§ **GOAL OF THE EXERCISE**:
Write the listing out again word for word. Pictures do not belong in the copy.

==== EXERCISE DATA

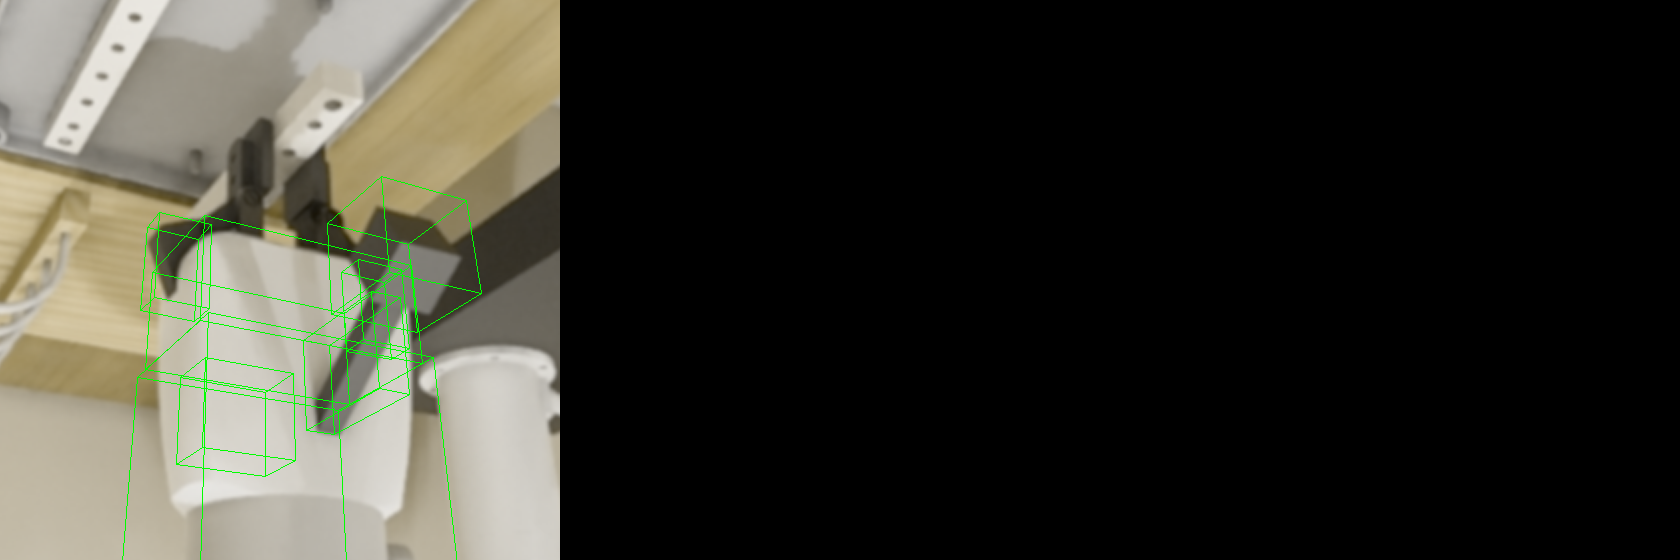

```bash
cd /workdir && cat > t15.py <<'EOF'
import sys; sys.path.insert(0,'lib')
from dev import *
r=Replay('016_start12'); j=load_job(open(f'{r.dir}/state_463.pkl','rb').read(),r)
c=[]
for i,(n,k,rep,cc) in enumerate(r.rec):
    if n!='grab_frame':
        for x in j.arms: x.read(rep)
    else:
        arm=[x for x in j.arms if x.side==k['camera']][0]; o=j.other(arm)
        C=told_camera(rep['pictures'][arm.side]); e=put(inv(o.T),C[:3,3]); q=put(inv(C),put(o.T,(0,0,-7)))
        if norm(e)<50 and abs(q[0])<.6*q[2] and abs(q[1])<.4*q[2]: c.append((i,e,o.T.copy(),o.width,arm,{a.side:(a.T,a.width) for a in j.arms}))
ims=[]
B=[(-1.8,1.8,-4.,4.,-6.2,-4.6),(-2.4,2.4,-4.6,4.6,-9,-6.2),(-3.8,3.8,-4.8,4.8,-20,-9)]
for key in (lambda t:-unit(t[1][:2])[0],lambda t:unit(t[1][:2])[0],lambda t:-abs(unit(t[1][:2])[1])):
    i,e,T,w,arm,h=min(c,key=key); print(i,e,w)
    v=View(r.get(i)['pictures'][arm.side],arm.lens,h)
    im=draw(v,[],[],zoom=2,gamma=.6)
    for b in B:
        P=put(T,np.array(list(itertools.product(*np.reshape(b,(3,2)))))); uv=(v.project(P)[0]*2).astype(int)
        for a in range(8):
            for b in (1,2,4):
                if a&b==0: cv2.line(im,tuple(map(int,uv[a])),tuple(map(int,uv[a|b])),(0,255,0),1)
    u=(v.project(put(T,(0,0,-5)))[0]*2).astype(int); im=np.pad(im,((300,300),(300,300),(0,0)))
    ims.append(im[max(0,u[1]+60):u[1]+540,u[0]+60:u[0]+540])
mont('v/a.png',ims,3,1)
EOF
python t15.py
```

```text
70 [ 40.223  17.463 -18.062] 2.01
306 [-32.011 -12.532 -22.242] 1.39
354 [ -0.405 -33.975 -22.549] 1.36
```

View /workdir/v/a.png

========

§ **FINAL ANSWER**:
```bash
cd /workdir && cat > t15.py <<'EOF'
import sys; sys.path.insert(0,'lib')
from dev import *
r=Replay('016_start12'); j=load_job(open(f'{r.dir}/state_463.pkl','rb').read(),r)
c=[]
for i,(n,k,rep,cc) in enumerate(r.rec):
    if n!='grab_frame':
        for x in j.arms: x.read(rep)
    else:
        arm=[x for x in j.arms if x.side==k['camera']][0]; o=j.other(arm)
        C=told_camera(rep['pictures'][arm.side]); e=put(inv(o.T),C[:3,3]); q=put(inv(C),put(o.T,(0,0,-7)))
        if norm(e)<50 and abs(q[0])<.6*q[2] and abs(q[1])<.4*q[2]: c.append((i,e,o.T.copy(),o.width,arm,{a.side:(a.T,a.width) for a in j.arms}))
ims=[]
B=[(-1.8,1.8,-4.,4.,-6.2,-4.6),(-2.4,2.4,-4.6,4.6,-9,-6.2),(-3.8,3.8,-4.8,4.8,-20,-9)]
for key in (lambda t:-unit(t[1][:2])[0],lambda t:unit(t[1][:2])[0],lambda t:-abs(unit(t[1][:2])[1])):
    i,e,T,w,arm,h=min(c,key=key); print(i,e,w)
    v=View(r.get(i)['pictures'][arm.side],arm.lens,h)
    im=draw(v,[],[],zoom=2,gamma=.6)
    for b in B:
        P=put(T,np.array(list(itertools.product(*np.reshape(b,(3,2)))))); uv=(v.project(P)[0]*2).astype(int)
        for a in range(8):
            for b in (1,2,4):
                if a&b==0: cv2.line(im,tuple(map(int,uv[a])),tuple(map(int,uv[a|b])),(0,255,0),1)
    u=(v.project(put(T,(0,0,-5)))[0]*2).astype(int); im=np.pad(im,((300,300),(300,300),(0,0)))
    ims.append(im[max(0,u[1]+60):u[1]+540,u[0]+60:u[0]+540])
mont('v/a.png',ims,3,1)
EOF
python t15.py
```

```text
70 [ 40.223  17.463 -18.062] 2.01
306 [-32.011 -12.532 -22.242] 1.39
354 [ -0.405 -33.975 -22.549] 1.36
```

View /workdir/v/a.png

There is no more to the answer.